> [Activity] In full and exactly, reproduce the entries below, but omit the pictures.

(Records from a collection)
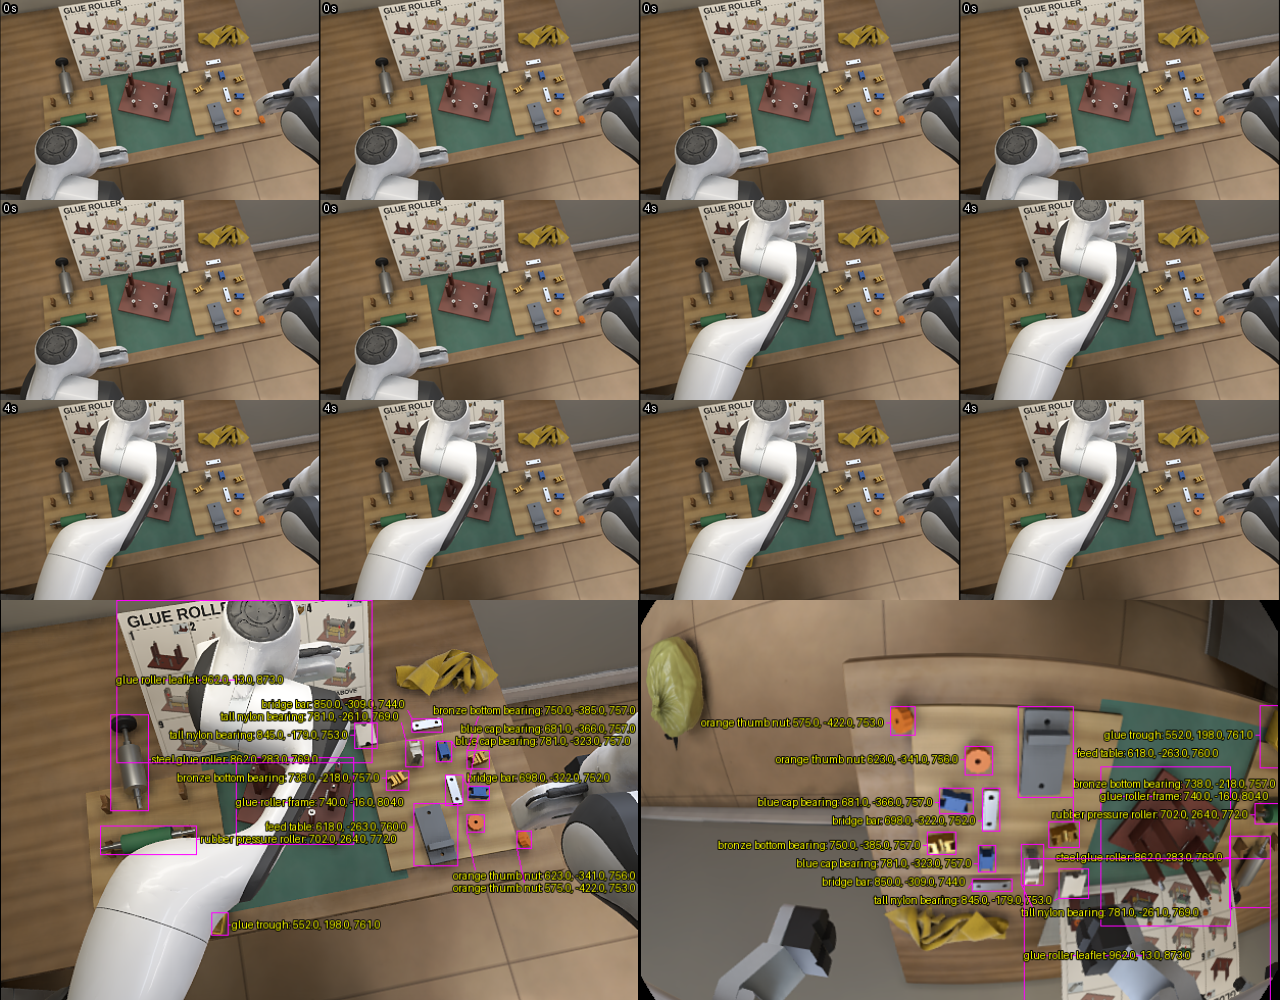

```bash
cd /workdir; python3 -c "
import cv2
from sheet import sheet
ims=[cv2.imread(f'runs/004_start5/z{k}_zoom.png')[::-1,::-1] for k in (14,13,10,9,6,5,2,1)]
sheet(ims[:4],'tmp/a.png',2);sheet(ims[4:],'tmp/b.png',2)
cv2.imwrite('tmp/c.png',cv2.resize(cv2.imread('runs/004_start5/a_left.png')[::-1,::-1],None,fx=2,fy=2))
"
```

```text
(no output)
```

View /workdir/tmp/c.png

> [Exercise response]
```bash
cd /workdir; python3 -c "
import cv2
from sheet import sheet
ims=[cv2.imread(f'runs/004_start5/z{k}_zoom.png')[::-1,::-1] for k in (14,13,10,9,6,5,2,1)]
sheet(ims[:4],'tmp/a.png',2);sheet(ims[4:],'tmp/b.png',2)
cv2.imwrite('tmp/c.png',cv2.resize(cv2.imread('runs/004_start5/a_left.png')[::-1,::-1],None,fx=2,fy=2))
"
```

```text
(no output)
```

View /workdir/tmp/c.png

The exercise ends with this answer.